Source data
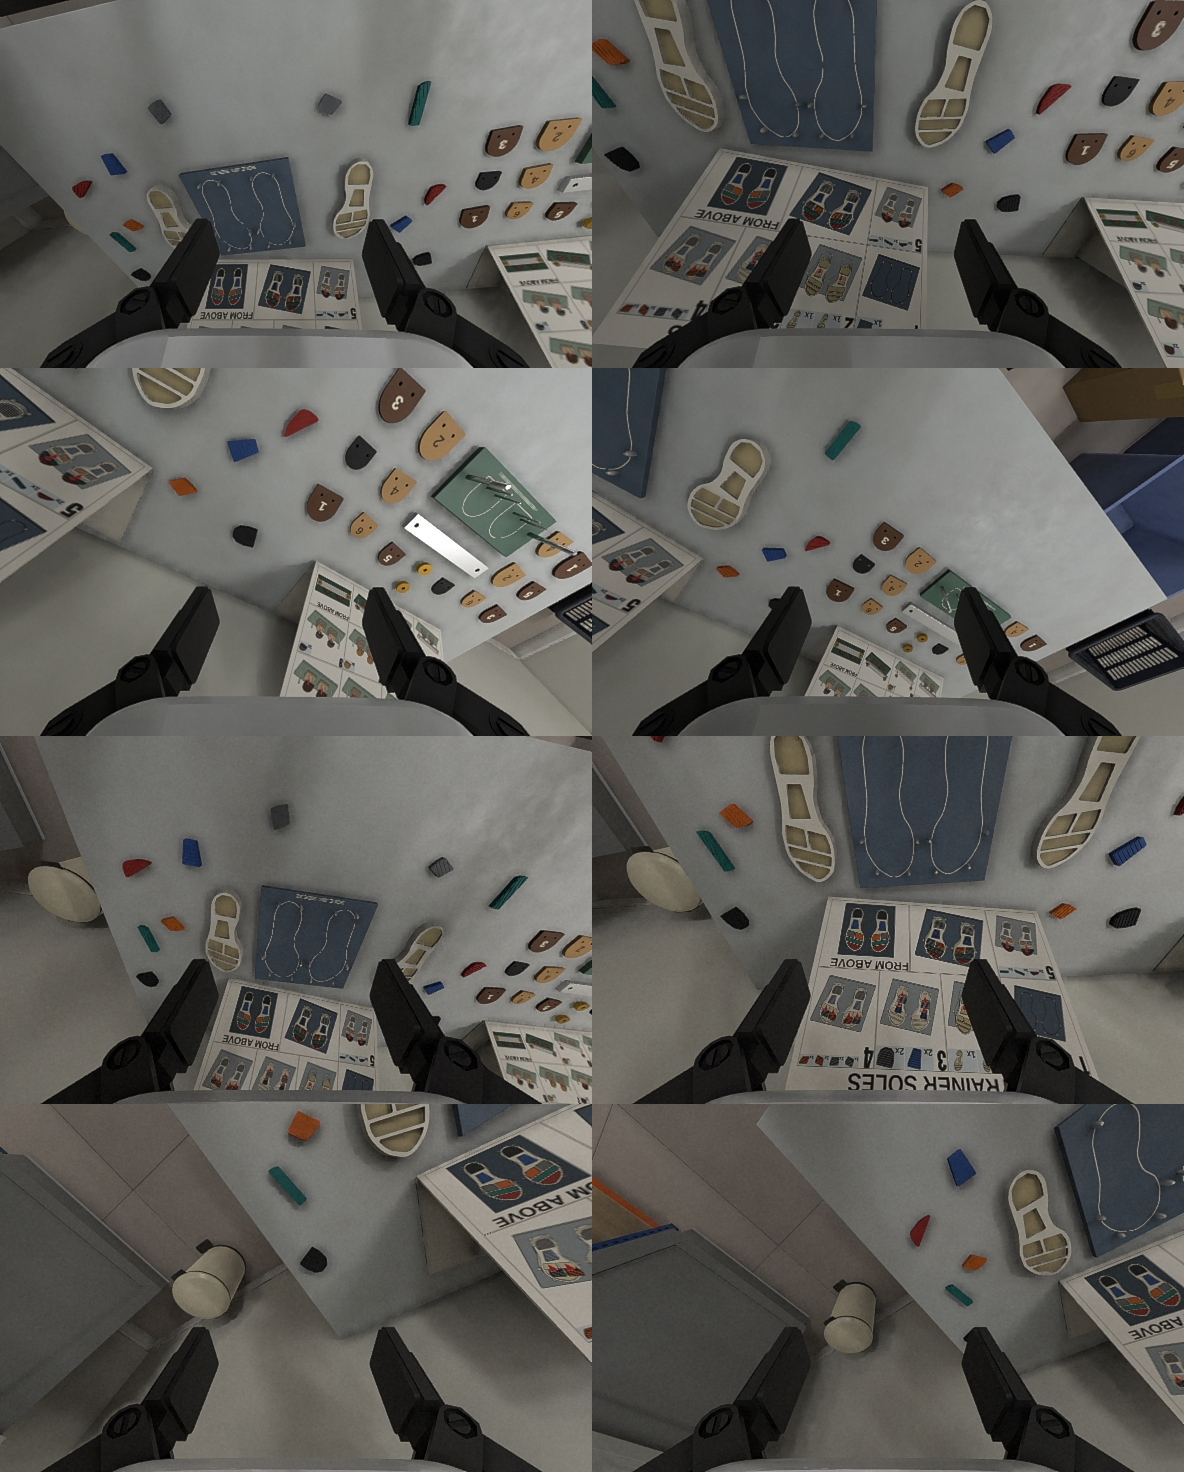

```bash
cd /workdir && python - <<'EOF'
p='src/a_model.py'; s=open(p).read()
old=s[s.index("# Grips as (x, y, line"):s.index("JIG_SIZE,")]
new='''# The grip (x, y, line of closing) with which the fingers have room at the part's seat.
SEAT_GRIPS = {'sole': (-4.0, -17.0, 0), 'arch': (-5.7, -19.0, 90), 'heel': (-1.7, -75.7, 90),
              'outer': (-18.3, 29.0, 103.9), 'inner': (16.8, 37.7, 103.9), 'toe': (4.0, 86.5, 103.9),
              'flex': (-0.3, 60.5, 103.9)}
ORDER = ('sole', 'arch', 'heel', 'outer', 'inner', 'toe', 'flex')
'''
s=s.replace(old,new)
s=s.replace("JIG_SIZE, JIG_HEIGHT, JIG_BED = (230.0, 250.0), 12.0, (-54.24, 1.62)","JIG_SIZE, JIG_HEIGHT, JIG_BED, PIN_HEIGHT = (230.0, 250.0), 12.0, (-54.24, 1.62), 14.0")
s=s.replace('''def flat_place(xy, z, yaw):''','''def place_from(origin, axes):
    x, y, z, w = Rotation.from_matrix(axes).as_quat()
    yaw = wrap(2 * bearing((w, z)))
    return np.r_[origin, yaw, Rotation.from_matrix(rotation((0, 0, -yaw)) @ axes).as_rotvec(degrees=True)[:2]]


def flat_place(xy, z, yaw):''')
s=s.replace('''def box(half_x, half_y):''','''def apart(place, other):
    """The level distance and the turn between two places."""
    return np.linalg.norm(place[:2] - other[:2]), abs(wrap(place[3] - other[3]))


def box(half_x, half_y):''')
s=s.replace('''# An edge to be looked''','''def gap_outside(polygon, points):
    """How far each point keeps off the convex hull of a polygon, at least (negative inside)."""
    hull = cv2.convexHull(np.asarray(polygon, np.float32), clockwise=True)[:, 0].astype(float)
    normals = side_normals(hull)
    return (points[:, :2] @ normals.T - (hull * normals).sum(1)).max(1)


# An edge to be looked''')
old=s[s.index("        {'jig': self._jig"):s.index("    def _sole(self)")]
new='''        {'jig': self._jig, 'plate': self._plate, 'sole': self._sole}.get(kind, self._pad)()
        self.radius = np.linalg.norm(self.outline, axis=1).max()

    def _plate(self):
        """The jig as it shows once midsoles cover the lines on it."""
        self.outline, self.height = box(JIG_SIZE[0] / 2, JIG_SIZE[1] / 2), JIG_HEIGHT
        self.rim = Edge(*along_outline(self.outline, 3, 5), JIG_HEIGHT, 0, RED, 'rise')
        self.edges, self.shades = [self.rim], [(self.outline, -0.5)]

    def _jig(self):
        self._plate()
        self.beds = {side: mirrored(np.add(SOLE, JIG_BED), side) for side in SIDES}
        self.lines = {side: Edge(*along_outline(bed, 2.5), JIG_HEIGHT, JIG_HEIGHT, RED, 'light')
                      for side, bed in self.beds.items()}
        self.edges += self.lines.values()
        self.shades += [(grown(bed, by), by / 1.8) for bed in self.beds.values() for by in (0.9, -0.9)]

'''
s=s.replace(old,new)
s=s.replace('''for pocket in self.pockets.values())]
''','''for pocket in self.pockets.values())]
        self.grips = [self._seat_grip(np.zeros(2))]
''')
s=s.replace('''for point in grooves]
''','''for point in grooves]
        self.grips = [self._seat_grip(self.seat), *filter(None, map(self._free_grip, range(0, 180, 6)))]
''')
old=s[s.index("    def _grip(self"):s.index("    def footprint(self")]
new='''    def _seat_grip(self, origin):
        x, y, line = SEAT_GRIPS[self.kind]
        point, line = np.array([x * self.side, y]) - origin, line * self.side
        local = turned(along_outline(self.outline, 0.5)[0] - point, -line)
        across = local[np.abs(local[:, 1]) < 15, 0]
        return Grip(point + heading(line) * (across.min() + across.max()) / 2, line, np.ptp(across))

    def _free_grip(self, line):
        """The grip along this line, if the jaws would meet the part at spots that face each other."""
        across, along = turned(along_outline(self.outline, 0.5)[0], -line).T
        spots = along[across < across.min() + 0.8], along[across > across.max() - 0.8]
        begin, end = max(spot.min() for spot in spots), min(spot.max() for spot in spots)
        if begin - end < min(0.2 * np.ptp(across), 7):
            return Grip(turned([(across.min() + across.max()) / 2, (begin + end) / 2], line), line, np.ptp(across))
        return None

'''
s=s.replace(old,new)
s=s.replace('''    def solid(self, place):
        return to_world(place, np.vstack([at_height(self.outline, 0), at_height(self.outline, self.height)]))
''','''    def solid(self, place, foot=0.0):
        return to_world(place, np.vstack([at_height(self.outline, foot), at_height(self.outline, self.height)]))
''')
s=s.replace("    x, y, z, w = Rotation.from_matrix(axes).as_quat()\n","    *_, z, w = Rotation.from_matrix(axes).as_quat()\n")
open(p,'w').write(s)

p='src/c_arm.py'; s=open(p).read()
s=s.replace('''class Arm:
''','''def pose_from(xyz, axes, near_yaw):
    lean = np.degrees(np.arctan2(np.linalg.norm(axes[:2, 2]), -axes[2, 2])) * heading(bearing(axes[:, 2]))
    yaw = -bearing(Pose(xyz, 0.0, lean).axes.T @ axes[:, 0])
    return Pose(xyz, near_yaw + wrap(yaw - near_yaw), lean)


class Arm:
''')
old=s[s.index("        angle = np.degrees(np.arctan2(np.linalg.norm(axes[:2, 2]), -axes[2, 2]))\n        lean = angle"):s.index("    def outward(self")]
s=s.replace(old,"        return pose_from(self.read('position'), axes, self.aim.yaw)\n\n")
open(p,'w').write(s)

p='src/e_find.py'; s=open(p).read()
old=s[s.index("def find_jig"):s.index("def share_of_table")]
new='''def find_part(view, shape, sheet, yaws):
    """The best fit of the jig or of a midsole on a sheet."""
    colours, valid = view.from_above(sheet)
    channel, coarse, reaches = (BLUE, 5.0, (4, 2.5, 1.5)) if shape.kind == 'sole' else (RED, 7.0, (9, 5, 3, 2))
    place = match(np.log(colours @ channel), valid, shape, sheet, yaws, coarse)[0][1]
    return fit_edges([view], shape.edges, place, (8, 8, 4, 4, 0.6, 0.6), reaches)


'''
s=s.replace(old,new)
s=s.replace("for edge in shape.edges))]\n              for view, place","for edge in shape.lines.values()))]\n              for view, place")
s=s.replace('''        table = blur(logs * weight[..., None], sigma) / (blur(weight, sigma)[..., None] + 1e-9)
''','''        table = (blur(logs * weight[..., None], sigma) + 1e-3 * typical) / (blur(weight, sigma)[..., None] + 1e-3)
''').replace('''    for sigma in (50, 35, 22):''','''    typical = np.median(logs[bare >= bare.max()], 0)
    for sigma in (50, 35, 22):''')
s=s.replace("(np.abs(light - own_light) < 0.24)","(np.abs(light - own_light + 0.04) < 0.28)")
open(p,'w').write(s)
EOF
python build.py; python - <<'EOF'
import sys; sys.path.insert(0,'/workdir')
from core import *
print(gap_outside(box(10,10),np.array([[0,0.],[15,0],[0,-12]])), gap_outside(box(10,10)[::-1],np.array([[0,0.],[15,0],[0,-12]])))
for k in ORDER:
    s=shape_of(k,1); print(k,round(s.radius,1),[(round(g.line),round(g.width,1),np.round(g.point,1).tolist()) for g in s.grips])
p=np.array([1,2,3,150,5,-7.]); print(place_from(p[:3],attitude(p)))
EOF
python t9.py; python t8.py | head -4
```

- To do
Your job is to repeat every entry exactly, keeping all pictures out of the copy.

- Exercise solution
```bash
cd /workdir && python - <<'EOF'
p='src/a_model.py'; s=open(p).read()
old=s[s.index("# Grips as (x, y, line"):s.index("JIG_SIZE,")]
new='''# The grip (x, y, line of closing) with which the fingers have room at the part's seat.
SEAT_GRIPS = {'sole': (-4.0, -17.0, 0), 'arch': (-5.7, -19.0, 90), 'heel': (-1.7, -75.7, 90),
              'outer': (-18.3, 29.0, 103.9), 'inner': (16.8, 37.7, 103.9), 'toe': (4.0, 86.5, 103.9),
              'flex': (-0.3, 60.5, 103.9)}
ORDER = ('sole', 'arch', 'heel', 'outer', 'inner', 'toe', 'flex')
'''
s=s.replace(old,new)
s=s.replace("JIG_SIZE, JIG_HEIGHT, JIG_BED = (230.0, 250.0), 12.0, (-54.24, 1.62)","JIG_SIZE, JIG_HEIGHT, JIG_BED, PIN_HEIGHT = (230.0, 250.0), 12.0, (-54.24, 1.62), 14.0")
s=s.replace('''def flat_place(xy, z, yaw):''','''def place_from(origin, axes):
    x, y, z, w = Rotation.from_matrix(axes).as_quat()
    yaw = wrap(2 * bearing((w, z)))
    return np.r_[origin, yaw, Rotation.from_matrix(rotation((0, 0, -yaw)) @ axes).as_rotvec(degrees=True)[:2]]


def flat_place(xy, z, yaw):''')
s=s.replace('''def box(half_x, half_y):''','''def apart(place, other):
    """The level distance and the turn between two places."""
    return np.linalg.norm(place[:2] - other[:2]), abs(wrap(place[3] - other[3]))


def box(half_x, half_y):''')
s=s.replace('''# An edge to be looked''','''def gap_outside(polygon, points):
    """How far each point keeps off the convex hull of a polygon, at least (negative inside)."""
    hull = cv2.convexHull(np.asarray(polygon, np.float32), clockwise=True)[:, 0].astype(float)
    normals = side_normals(hull)
    return (points[:, :2] @ normals.T - (hull * normals).sum(1)).max(1)


# An edge to be looked''')
old=s[s.index("        {'jig': self._jig"):s.index("    def _sole(self)")]
new='''        {'jig': self._jig, 'plate': self._plate, 'sole': self._sole}.get(kind, self._pad)()
        self.radius = np.linalg.norm(self.outline, axis=1).max()

    def _plate(self):
        """The jig as it shows once midsoles cover the lines on it."""
        self.outline, self.height = box(JIG_SIZE[0] / 2, JIG_SIZE[1] / 2), JIG_HEIGHT
        self.rim = Edge(*along_outline(self.outline, 3, 5), JIG_HEIGHT, 0, RED, 'rise')
        self.edges, self.shades = [self.rim], [(self.outline, -0.5)]

    def _jig(self):
        self._plate()
        self.beds = {side: mirrored(np.add(SOLE, JIG_BED), side) for side in SIDES}
        self.lines = {side: Edge(*along_outline(bed, 2.5), JIG_HEIGHT, JIG_HEIGHT, RED, 'light')
                      for side, bed in self.beds.items()}
        self.edges += self.lines.values()
        self.shades += [(grown(bed, by), by / 1.8) for bed in self.beds.values() for by in (0.9, -0.9)]

'''
s=s.replace(old,new)
s=s.replace('''for pocket in self.pockets.values())]
''','''for pocket in self.pockets.values())]
        self.grips = [self._seat_grip(np.zeros(2))]
''')
s=s.replace('''for point in grooves]
''','''for point in grooves]
        self.grips = [self._seat_grip(self.seat), *filter(None, map(self._free_grip, range(0, 180, 6)))]
''')
old=s[s.index("    def _grip(self"):s.index("    def footprint(self")]
new='''    def _seat_grip(self, origin):
        x, y, line = SEAT_GRIPS[self.kind]
        point, line = np.array([x * self.side, y]) - origin, line * self.side
        local = turned(along_outline(self.outline, 0.5)[0] - point, -line)
        across = local[np.abs(local[:, 1]) < 15, 0]
        return Grip(point + heading(line) * (across.min() + across.max()) / 2, line, np.ptp(across))

    def _free_grip(self, line):
        """The grip along this line, if the jaws would meet the part at spots that face each other."""
        across, along = turned(along_outline(self.outline, 0.5)[0], -line).T
        spots = along[across < across.min() + 0.8], along[across > across.max() - 0.8]
        begin, end = max(spot.min() for spot in spots), min(spot.max() for spot in spots)
        if begin - end < min(0.2 * np.ptp(across), 7):
            return Grip(turned([(across.min() + across.max()) / 2, (begin + end) / 2], line), line, np.ptp(across))
        return None

'''
s=s.replace(old,new)
s=s.replace('''    def solid(self, place):
        return to_world(place, np.vstack([at_height(self.outline, 0), at_height(self.outline, self.height)]))
''','''    def solid(self, place, foot=0.0):
        return to_world(place, np.vstack([at_height(self.outline, foot), at_height(self.outline, self.height)]))
''')
s=s.replace("    x, y, z, w = Rotation.from_matrix(axes).as_quat()\n","    *_, z, w = Rotation.from_matrix(axes).as_quat()\n")
open(p,'w').write(s)

p='src/c_arm.py'; s=open(p).read()
s=s.replace('''class Arm:
''','''def pose_from(xyz, axes, near_yaw):
    lean = np.degrees(np.arctan2(np.linalg.norm(axes[:2, 2]), -axes[2, 2])) * heading(bearing(axes[:, 2]))
    yaw = -bearing(Pose(xyz, 0.0, lean).axes.T @ axes[:, 0])
    return Pose(xyz, near_yaw + wrap(yaw - near_yaw), lean)


class Arm:
''')
old=s[s.index("        angle = np.degrees(np.arctan2(np.linalg.norm(axes[:2, 2]), -axes[2, 2]))\n        lean = angle"):s.index("    def outward(self")]
s=s.replace(old,"        return pose_from(self.read('position'), axes, self.aim.yaw)\n\n")
open(p,'w').write(s)

p='src/e_find.py'; s=open(p).read()
old=s[s.index("def find_jig"):s.index("def share_of_table")]
new='''def find_part(view, shape, sheet, yaws):
    """The best fit of the jig or of a midsole on a sheet."""
    colours, valid = view.from_above(sheet)
    channel, coarse, reaches = (BLUE, 5.0, (4, 2.5, 1.5)) if shape.kind == 'sole' else (RED, 7.0, (9, 5, 3, 2))
    place = match(np.log(colours @ channel), valid, shape, sheet, yaws, coarse)[0][1]
    return fit_edges([view], shape.edges, place, (8, 8, 4, 4, 0.6, 0.6), reaches)


'''
s=s.replace(old,new)
s=s.replace("for edge in shape.edges))]\n              for view, place","for edge in shape.lines.values()))]\n              for view, place")
s=s.replace('''        table = blur(logs * weight[..., None], sigma) / (blur(weight, sigma)[..., None] + 1e-9)
''','''        table = (blur(logs * weight[..., None], sigma) + 1e-3 * typical) / (blur(weight, sigma)[..., None] + 1e-3)
''').replace('''    for sigma in (50, 35, 22):''','''    typical = np.median(logs[bare >= bare.max()], 0)
    for sigma in (50, 35, 22):''')
s=s.replace("(np.abs(light - own_light) < 0.24)","(np.abs(light - own_light + 0.04) < 0.28)")
open(p,'w').write(s)
EOF
python build.py; python - <<'EOF'
import sys; sys.path.insert(0,'/workdir')
from core import *
print(gap_outside(box(10,10),np.array([[0,0.],[15,0],[0,-12]])), gap_outside(box(10,10)[::-1],np.array([[0,0.],[15,0],[0,-12]])))
for k in ORDER:
    s=shape_of(k,1); print(k,round(s.radius,1),[(round(g.line),round(g.width,1),np.round(g.point,1).tolist()) for g in s.grips])
p=np.array([1,2,3,150,5,-7.]); print(place_from(p[:3],attitude(p)))
EOF
python t9.py; python t8.py | head -4
```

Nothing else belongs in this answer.